17 January 2017 | Jellyfish Nebula in Hα

IC 443 Ian Aiken

Credit & copyright: Ian Aiken | Click image to enlarge

Image Data
  • Date: December 2016
  • Location: Sunderland, UK
  • Camera: Atik 460EXM
  • Optics: TS 100Q APO
  • Mount: EQ8
  • Filters: Ha

The Jellyfish Nebula (also known as IC 443 and Sh2-248) is a large supernova remnant of some 70 light-years across that lies near the star Eta Geminorum, roughly 5,000 light-years away from Earth in the constellation of Gemini (aka the Twins, Castor & Pollux).

A supernova occurs when a star explodes in the final phase of its life. After some supernova explosions, when a massive star – more than 8 and below about 20 solar masses – collapses and becomes so dense that protons and electrons squish together to form neutrons, there remains a small, ultra-dense neutron star. The explosion throws a large cloud of dust and hot gas into space surrounding the neutron star. When this slams into the existing interstellar medium, it heats up so much it glows in X-rays.

This remnant’s age is still uncertain, but the Jellyfish Nebula is most likely the remnant of a supernova that occurred 3,000 – 30,000 years ago. The same supernova explosion created the neutron star CXOU J061705.3+222127 (or J0617 for short), the collapsed remnant of the stellar core which is travelling at approximately 800,000 kilometers per hour away from the site.

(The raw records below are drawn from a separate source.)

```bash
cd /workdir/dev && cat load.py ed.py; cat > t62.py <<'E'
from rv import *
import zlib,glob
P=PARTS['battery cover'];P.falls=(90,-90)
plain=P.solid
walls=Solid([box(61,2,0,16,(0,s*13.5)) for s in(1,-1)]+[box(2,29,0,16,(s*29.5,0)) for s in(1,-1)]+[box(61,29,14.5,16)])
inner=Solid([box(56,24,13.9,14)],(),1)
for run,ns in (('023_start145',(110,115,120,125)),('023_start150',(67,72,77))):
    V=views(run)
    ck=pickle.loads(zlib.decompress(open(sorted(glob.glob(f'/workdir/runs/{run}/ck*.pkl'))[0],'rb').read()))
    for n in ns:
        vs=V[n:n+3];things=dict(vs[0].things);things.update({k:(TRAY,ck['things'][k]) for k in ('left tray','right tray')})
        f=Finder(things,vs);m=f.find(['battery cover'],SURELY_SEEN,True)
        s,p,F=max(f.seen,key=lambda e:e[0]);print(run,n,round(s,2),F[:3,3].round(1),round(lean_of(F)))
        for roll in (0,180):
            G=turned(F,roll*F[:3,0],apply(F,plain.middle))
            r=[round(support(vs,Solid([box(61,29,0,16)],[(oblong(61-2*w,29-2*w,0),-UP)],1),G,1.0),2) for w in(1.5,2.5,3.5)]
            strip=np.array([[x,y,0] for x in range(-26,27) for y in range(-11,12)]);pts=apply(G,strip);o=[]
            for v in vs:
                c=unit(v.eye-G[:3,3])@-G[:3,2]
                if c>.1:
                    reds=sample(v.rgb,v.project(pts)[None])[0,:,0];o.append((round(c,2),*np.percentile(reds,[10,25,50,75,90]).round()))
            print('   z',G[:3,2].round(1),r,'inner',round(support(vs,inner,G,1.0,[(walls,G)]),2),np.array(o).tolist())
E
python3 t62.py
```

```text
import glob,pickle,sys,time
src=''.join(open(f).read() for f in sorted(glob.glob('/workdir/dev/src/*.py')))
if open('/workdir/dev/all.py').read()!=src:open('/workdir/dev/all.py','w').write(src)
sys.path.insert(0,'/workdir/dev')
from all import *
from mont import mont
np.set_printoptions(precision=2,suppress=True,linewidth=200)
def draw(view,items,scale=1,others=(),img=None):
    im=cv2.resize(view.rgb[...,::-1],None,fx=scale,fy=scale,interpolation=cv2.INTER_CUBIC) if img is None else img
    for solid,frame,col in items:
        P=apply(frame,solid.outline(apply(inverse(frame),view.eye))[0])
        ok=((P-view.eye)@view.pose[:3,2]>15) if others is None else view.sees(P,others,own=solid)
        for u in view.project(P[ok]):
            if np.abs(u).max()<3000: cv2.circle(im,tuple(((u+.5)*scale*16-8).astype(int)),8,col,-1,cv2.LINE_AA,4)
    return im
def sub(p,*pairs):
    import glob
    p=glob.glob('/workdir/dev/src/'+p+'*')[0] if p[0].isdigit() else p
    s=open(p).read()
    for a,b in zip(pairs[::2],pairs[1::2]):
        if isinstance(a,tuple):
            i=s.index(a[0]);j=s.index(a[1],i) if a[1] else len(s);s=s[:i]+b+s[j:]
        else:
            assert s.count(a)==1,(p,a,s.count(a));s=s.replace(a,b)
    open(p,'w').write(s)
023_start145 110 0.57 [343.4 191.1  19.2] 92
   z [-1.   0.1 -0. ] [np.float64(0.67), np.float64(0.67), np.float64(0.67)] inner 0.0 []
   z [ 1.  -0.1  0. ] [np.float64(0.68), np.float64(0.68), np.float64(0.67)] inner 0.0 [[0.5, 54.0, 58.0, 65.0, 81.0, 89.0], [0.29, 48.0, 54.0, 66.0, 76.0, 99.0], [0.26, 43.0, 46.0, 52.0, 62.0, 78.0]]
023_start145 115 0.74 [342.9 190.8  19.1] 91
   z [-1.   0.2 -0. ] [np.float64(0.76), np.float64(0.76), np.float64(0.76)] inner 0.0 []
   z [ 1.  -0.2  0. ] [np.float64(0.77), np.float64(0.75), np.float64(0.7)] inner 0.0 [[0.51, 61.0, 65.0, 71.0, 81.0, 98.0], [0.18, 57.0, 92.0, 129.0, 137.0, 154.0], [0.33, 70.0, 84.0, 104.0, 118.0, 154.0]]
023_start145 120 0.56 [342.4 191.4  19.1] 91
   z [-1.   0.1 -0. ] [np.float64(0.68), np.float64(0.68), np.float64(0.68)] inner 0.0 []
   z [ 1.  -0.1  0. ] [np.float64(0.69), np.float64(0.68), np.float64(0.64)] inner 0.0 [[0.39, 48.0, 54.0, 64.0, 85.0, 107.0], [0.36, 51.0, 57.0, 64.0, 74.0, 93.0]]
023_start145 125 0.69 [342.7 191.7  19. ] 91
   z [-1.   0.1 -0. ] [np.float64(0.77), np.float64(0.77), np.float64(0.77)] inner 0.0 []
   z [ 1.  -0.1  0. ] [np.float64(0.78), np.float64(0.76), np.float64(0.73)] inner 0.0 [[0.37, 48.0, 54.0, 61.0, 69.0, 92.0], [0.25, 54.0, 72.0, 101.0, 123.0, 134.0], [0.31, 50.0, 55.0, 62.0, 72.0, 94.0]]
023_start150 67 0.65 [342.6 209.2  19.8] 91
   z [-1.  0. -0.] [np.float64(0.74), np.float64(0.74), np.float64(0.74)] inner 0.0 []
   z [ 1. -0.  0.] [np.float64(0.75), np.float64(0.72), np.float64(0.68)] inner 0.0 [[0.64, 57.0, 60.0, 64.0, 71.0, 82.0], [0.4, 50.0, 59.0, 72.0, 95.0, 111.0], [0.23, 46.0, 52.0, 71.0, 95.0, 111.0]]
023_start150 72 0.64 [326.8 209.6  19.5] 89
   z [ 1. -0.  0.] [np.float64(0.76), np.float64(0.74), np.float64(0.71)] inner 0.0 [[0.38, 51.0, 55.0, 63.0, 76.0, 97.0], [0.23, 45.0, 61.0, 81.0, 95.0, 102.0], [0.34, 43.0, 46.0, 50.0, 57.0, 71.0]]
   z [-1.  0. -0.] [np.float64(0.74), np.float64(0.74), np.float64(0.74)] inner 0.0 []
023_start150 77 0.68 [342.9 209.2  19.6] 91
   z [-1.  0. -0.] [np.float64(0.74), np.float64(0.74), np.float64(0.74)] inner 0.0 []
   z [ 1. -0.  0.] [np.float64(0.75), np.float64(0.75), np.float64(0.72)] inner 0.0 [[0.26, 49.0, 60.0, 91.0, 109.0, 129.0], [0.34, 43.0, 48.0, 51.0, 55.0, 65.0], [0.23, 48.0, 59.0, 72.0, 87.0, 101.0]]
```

What is unusual about this supernova remnant is that its shell-like form has two halves that have different radii, structures and emissions. The larger north-eastern shell, seen here as the semi-circle on the left side of the supernova remnant, is composed of complex filaments that are emitting light from iron, neon, silicon and oxygen gas atoms and dust particles heated by the blast from the supernova.

The smaller southern shell, seen here in on the right side of the nebula, is constructed of denser clumps and knots primarily emitting light from hydrogen gas and heated dust. These clumps are part of a molecular cloud which can be seen in this image as the black cloud cutting IC 443 in two halves. Therefore, it is one of the best examples of a supernova remnant interacting with a molecular cloud.

The north-eastern shell was probably created by a fast shock wave (100 kilometers per second), whereas the southern shell was probably created by a slow shock wave (30 kilometers per second).